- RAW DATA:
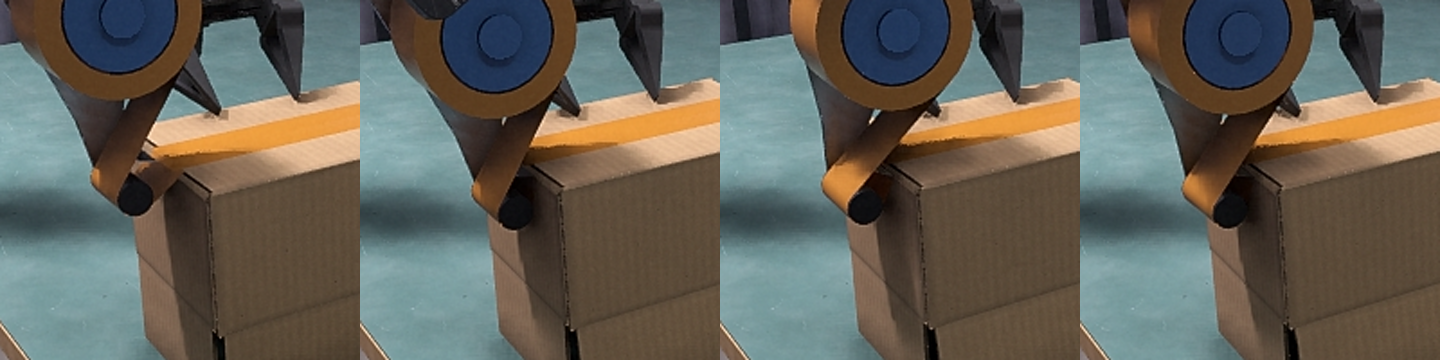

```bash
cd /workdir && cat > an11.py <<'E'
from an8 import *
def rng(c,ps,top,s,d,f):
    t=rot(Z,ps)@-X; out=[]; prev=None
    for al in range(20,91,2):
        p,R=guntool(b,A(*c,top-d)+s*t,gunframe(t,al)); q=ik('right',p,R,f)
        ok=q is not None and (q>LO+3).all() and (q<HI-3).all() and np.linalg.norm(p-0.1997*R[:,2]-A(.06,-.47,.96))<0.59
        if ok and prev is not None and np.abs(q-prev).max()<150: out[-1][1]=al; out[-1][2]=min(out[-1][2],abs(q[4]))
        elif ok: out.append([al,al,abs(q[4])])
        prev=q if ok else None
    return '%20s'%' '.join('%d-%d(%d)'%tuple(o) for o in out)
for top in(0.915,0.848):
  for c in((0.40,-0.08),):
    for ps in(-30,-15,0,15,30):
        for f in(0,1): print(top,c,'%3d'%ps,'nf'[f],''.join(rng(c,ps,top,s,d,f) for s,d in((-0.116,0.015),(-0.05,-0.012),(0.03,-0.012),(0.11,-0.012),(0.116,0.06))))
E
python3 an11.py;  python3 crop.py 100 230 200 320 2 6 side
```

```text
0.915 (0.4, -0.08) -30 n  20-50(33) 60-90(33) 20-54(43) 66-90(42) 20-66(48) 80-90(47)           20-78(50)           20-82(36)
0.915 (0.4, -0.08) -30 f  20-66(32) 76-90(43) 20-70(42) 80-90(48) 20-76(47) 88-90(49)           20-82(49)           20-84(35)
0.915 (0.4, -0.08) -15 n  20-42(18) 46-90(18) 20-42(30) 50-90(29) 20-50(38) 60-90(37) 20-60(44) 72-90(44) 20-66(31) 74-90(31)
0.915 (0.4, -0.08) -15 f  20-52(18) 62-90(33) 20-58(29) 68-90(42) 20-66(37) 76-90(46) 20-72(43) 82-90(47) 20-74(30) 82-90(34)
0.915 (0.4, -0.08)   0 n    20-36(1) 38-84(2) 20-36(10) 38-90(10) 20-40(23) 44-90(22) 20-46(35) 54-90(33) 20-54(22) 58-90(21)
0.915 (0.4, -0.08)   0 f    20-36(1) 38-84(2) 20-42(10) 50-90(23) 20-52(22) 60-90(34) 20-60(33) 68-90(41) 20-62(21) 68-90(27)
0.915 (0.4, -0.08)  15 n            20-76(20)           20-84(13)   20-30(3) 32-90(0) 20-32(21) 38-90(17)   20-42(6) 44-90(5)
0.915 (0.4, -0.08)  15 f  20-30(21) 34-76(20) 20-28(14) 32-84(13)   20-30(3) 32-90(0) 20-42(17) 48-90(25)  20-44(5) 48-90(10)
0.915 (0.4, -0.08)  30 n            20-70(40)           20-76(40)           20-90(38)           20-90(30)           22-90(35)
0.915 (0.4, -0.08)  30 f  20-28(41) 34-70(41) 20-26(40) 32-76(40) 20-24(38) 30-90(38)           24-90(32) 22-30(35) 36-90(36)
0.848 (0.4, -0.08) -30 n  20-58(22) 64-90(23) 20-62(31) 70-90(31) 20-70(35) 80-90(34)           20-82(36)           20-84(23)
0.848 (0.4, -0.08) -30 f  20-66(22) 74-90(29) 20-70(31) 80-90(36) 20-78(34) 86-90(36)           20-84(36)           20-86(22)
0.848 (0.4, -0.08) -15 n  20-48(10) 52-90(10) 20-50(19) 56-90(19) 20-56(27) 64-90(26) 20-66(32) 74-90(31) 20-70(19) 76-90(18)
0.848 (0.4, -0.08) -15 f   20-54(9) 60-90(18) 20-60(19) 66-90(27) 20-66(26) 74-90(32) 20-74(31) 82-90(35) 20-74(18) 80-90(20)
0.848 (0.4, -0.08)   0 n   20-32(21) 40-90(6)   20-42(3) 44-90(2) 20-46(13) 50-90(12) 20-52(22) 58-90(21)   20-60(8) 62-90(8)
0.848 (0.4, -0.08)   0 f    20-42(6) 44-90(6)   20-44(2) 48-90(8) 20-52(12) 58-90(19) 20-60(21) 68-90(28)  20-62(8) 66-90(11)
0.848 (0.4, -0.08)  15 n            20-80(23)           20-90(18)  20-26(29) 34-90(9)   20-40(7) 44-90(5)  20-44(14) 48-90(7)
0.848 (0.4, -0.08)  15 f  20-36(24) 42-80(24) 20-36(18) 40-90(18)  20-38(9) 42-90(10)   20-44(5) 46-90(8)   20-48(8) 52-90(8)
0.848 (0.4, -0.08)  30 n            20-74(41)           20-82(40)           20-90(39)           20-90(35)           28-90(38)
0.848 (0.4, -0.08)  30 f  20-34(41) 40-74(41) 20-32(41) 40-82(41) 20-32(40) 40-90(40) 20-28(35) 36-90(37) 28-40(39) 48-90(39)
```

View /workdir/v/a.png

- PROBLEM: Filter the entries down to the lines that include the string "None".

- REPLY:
    t=rot(Z,ps)@-X; out=[]; prev=None
        ok=q is not None and (q>LO+3).all() and (q<HI-3).all() and np.linalg.norm(p-0.1997*R[:,2]-A(.06,-.47,.96))<0.59
        if ok and prev is not None and np.abs(q-prev).max()<150: out[-1][1]=al; out[-1][2]=min(out[-1][2],abs(q[4]))
        prev=q if ok else None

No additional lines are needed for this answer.